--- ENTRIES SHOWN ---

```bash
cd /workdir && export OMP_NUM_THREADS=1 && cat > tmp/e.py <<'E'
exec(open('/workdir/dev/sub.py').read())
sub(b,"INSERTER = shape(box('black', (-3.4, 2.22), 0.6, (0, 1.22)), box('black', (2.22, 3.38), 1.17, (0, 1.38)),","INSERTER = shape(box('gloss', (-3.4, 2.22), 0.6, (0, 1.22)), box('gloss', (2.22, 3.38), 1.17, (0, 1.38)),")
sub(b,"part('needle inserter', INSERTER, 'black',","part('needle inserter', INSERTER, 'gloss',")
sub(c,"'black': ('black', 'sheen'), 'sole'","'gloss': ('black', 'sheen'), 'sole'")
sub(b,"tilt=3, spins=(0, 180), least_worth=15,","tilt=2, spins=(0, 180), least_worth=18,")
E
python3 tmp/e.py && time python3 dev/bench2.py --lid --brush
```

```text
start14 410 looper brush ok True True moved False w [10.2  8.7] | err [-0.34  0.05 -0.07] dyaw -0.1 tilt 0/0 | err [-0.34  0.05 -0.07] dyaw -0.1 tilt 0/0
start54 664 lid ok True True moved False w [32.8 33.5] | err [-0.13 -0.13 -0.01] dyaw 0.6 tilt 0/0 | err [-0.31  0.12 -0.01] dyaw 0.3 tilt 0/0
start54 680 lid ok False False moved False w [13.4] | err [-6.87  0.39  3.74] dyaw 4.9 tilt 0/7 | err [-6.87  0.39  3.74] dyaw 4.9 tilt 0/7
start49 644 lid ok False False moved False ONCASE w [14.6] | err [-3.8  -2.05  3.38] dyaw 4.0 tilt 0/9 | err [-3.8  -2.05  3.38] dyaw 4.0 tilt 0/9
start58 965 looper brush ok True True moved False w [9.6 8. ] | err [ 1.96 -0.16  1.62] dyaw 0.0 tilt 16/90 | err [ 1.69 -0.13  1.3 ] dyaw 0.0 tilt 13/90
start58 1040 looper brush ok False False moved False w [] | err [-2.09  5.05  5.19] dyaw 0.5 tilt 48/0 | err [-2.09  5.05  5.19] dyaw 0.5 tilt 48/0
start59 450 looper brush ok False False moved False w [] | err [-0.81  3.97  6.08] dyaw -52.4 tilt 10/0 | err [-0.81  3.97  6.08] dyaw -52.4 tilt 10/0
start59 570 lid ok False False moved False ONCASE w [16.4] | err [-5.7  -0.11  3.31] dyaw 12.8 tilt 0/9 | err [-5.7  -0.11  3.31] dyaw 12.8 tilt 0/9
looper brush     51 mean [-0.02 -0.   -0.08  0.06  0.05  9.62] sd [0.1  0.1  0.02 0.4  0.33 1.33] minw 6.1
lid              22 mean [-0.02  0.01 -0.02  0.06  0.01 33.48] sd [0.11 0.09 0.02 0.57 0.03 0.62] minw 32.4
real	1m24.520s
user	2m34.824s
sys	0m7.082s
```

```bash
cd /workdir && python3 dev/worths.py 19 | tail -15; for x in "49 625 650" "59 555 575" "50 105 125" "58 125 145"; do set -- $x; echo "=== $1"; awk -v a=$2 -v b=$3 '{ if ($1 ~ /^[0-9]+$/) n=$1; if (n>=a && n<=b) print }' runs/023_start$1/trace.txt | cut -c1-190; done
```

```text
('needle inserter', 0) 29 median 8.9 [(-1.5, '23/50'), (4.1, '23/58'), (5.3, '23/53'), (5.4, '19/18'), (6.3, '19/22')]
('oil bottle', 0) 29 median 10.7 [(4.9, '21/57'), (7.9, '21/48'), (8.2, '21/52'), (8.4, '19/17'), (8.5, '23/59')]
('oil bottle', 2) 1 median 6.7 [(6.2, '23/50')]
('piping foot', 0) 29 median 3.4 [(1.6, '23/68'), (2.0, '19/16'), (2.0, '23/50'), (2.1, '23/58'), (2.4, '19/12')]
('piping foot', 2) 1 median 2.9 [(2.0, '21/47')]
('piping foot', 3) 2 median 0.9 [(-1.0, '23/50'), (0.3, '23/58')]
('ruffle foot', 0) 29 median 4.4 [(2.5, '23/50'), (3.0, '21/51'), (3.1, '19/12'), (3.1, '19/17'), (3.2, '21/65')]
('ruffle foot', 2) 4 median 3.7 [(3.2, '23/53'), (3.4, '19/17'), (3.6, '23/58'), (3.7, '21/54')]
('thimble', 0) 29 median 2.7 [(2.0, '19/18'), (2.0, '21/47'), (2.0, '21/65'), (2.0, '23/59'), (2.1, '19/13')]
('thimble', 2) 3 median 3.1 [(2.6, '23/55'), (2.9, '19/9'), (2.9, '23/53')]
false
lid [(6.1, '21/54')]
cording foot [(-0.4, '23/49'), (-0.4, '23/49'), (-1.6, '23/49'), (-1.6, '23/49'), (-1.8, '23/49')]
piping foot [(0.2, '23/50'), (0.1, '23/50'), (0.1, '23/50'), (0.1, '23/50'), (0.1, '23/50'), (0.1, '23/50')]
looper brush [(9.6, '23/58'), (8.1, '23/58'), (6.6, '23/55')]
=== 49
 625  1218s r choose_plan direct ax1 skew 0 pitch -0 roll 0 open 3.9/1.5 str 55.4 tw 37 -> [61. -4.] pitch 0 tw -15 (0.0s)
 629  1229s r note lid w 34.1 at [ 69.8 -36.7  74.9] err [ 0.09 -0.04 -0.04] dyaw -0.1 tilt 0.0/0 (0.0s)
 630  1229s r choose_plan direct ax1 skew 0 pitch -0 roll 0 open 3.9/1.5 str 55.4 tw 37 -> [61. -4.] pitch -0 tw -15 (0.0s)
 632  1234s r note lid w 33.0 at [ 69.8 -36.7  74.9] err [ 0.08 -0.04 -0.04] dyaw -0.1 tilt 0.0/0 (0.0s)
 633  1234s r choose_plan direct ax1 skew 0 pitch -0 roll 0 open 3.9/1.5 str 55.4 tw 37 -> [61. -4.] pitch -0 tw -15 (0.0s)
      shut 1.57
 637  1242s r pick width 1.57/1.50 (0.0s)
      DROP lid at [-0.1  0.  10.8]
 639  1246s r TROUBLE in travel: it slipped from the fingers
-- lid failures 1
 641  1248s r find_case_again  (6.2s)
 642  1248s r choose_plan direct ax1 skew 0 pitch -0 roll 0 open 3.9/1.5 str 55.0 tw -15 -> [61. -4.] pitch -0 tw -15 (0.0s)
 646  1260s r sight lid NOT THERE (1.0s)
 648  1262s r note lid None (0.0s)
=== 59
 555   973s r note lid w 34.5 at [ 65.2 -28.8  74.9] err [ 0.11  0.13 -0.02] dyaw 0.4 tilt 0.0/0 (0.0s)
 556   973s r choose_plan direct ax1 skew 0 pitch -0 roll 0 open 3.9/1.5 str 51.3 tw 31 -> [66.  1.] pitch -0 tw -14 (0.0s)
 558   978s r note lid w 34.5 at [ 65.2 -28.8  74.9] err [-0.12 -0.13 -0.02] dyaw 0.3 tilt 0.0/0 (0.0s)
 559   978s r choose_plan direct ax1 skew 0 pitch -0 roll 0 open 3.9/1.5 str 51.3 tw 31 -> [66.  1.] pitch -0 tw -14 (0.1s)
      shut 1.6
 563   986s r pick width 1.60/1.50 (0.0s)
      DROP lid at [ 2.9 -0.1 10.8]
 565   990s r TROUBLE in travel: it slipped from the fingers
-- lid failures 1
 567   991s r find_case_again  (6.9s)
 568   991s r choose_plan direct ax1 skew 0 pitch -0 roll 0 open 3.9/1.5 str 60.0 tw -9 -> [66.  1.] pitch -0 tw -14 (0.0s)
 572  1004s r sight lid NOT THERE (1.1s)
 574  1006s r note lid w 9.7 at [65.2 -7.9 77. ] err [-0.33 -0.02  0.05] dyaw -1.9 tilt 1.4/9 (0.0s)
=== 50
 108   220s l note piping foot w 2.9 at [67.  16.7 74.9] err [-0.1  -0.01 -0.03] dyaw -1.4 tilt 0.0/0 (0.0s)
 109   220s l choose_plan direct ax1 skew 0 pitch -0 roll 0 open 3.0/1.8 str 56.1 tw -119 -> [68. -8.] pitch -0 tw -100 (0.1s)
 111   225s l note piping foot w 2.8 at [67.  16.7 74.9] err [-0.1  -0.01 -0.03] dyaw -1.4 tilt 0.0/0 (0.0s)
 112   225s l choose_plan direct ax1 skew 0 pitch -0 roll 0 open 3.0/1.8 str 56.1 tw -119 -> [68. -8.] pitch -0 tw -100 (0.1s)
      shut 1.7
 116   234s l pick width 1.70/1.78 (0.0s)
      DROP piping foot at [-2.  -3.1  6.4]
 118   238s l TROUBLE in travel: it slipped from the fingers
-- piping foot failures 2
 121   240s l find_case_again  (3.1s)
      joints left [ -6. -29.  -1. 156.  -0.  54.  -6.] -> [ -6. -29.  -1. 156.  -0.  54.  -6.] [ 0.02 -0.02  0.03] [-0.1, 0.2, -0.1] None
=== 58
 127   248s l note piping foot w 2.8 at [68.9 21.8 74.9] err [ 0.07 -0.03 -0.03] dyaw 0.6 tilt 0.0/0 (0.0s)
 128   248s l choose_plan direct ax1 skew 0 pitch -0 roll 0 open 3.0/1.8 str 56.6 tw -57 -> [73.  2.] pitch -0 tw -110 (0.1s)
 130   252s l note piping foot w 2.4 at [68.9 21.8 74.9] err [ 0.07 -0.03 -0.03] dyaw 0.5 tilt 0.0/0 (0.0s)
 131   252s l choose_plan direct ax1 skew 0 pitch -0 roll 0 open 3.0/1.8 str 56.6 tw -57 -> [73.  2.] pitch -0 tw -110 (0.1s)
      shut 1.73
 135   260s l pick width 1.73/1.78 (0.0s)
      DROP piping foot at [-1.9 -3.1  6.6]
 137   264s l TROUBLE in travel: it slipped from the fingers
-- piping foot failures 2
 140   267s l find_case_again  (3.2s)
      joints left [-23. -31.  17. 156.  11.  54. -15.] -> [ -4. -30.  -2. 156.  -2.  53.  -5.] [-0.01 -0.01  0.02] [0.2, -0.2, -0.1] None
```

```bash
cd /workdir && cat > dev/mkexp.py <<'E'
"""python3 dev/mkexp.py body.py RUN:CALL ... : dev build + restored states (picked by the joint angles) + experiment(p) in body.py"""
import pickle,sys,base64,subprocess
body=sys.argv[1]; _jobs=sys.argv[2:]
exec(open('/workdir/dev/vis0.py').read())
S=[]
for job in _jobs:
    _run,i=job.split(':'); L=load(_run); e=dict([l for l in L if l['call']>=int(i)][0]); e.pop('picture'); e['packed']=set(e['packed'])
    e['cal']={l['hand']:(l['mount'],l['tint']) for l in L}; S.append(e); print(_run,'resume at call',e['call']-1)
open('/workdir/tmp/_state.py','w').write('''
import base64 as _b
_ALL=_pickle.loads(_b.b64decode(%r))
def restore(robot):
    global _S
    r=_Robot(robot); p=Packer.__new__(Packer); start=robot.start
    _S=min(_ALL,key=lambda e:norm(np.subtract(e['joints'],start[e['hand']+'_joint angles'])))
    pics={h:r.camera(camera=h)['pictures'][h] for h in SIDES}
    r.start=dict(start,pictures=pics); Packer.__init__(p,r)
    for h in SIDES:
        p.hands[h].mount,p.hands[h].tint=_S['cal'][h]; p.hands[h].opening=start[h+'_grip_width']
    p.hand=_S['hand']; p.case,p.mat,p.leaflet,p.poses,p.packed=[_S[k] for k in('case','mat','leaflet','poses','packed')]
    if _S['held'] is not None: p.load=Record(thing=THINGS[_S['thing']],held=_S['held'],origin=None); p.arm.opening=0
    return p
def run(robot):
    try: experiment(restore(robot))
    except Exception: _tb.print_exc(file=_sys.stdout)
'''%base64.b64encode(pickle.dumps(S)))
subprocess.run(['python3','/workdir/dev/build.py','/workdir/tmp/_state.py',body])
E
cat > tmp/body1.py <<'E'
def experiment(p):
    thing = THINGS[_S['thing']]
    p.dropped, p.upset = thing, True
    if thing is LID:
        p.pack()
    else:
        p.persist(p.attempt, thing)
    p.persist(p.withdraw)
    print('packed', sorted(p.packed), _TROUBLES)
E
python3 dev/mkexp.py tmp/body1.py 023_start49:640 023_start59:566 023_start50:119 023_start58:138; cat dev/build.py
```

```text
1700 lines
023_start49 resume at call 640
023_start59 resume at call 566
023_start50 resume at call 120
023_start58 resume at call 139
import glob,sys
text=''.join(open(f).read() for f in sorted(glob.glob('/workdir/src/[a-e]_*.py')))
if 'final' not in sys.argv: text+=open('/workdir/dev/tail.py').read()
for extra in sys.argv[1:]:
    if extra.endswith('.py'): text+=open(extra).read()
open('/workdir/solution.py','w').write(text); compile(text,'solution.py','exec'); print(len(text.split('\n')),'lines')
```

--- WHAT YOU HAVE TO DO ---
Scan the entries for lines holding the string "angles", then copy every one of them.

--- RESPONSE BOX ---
"""python3 dev/mkexp.py body.py RUN:CALL ... : dev build + restored states (picked by the joint angles) + experiment(p) in body.py"""
    _S=min(_ALL,key=lambda e:norm(np.subtract(e['joints'],start[e['hand']+'_joint angles'])))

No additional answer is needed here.